De acordo com informações do IT Forum, a empresa afirmou que passou a tratar a formação de profissionais como uma frente estratégica após registrar crescimento de 40% ao ano na última década. O modelo foi apresentado em painel mediado por Gabriela Vicari, CEO do Instituto Itaqui, com participação de Rodrigo Xavier e Graci de Melo, coCEOs da V8.Tech, além de Vera Goulart, diretora acadêmica da SPTech, e Alessandro Goulart, CEO da instituição.

Como funciona a estratégia de formação apresentada pela V8.Tech?

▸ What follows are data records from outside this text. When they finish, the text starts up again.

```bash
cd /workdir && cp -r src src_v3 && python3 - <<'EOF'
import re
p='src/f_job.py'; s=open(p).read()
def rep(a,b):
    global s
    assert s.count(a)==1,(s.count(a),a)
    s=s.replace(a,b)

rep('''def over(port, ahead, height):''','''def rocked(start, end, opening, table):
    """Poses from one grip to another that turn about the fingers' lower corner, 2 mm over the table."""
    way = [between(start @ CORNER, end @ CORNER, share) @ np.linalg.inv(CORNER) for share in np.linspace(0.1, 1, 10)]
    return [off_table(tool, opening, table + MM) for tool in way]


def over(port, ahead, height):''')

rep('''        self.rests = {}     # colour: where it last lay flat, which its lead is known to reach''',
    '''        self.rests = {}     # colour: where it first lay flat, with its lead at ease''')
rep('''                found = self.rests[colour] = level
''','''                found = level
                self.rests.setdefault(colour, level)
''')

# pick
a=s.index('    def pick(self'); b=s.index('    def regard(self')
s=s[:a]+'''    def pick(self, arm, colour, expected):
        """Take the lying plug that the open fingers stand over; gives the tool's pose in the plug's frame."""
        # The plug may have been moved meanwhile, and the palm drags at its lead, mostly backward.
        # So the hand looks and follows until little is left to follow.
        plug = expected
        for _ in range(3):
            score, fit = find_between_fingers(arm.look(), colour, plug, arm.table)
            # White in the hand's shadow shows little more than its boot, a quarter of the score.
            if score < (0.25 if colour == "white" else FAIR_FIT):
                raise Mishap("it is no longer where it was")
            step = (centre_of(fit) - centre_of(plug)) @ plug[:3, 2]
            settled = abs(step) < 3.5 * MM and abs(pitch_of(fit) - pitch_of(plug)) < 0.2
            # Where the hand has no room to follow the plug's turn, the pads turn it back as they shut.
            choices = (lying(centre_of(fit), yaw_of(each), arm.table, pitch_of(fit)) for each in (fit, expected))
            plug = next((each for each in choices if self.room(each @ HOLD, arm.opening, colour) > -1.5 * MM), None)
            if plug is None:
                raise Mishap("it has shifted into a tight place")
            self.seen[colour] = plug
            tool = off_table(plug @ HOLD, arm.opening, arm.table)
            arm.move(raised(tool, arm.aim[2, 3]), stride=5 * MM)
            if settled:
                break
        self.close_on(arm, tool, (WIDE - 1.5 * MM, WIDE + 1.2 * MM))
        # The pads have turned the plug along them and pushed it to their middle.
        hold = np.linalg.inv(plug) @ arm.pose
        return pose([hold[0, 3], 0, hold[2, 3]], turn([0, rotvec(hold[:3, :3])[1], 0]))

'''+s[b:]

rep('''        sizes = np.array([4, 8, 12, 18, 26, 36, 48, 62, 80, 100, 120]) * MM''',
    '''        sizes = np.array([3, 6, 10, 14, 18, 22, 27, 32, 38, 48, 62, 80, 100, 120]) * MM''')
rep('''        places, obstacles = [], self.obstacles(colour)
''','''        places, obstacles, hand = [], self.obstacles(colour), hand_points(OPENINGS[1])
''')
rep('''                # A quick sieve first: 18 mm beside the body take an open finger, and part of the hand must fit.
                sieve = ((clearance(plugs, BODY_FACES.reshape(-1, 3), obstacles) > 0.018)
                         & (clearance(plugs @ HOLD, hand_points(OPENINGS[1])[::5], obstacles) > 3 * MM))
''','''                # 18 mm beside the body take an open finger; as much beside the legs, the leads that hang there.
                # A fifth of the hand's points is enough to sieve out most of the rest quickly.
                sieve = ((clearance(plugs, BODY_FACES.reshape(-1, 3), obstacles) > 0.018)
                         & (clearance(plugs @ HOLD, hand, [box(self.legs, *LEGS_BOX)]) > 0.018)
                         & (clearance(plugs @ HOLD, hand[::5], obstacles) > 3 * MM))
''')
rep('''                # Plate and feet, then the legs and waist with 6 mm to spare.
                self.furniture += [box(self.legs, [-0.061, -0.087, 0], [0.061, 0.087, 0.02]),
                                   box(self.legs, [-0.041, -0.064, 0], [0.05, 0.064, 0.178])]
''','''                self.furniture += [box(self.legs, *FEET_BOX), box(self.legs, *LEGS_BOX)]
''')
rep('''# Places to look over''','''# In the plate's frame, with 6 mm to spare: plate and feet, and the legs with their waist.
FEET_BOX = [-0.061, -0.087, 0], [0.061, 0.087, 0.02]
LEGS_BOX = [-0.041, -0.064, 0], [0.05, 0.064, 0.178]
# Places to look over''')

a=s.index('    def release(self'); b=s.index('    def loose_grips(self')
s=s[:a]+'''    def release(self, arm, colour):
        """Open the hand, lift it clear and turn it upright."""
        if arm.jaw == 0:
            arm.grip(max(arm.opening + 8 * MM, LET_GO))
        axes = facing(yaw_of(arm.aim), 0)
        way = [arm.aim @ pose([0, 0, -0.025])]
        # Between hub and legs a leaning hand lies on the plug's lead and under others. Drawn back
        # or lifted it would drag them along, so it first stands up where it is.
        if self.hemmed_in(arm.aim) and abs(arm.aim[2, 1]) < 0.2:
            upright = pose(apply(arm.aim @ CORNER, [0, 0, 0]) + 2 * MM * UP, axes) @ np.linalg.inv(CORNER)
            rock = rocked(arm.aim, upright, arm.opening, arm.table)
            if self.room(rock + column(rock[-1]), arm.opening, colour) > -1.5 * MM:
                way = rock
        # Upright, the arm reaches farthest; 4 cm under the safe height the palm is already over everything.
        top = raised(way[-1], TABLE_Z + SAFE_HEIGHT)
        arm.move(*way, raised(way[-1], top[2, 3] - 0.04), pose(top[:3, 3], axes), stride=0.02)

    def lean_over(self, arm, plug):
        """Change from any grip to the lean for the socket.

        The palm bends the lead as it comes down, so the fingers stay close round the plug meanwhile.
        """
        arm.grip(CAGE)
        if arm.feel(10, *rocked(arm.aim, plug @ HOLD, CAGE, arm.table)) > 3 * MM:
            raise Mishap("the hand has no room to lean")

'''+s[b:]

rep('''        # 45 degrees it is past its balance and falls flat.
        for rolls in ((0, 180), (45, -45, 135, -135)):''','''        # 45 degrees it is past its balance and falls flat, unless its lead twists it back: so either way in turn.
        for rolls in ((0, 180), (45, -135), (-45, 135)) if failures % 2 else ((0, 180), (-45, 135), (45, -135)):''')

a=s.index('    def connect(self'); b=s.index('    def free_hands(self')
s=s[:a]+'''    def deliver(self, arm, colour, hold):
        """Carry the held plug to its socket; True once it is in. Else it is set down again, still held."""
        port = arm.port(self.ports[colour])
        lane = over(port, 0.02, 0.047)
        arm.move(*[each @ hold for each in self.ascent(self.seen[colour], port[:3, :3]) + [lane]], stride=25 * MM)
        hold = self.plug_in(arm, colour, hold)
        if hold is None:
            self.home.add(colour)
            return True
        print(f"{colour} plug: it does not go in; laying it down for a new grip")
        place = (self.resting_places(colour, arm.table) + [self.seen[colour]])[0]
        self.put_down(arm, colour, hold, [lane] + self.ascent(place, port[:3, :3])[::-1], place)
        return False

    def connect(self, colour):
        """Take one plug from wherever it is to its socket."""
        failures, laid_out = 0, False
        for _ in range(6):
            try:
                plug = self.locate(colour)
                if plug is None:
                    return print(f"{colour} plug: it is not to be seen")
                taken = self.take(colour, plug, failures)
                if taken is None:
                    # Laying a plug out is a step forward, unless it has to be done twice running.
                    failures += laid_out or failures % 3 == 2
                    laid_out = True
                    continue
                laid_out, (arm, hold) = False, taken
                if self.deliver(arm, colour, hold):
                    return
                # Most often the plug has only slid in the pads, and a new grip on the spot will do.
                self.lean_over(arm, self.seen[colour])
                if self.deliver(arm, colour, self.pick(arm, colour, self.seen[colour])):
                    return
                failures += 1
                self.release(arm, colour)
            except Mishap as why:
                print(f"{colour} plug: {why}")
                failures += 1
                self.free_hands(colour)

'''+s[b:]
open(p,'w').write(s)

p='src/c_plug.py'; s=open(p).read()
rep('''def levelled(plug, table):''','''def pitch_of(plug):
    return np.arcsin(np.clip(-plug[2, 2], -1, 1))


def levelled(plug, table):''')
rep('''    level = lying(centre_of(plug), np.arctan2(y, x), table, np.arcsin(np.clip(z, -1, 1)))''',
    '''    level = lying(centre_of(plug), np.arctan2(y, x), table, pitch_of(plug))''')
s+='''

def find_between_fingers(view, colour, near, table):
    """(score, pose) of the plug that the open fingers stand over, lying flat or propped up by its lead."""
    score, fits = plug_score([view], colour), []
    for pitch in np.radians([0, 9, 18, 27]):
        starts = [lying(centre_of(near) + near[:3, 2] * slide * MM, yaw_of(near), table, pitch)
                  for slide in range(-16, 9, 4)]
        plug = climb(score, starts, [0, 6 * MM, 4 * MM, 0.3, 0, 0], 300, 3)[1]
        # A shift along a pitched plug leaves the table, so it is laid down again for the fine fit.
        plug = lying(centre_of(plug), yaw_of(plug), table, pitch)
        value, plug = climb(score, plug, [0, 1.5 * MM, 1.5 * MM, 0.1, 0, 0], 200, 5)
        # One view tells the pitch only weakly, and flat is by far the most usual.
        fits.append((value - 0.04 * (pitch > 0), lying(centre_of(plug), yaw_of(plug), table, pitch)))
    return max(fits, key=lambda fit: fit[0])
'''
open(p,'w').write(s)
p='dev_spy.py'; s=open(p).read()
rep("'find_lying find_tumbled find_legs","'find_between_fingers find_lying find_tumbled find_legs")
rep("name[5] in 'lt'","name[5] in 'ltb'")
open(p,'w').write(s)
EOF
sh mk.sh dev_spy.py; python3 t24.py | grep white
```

Segundo os participantes do painel, a estrutura foi organizada em quatro etapas. A primeira é a graduação, com entrada de novos estagiários por meio da parceria com a SPTech. A segunda é a pós-graduação voltada à média e à alta liderança. A terceira é o curso Filosofia da Tecnologia, que a empresa começou a oferecer também a clientes. A quarta frente atravessa todas as anteriores: o aprendizado ocorre dentro do contexto real de negócio da companhia.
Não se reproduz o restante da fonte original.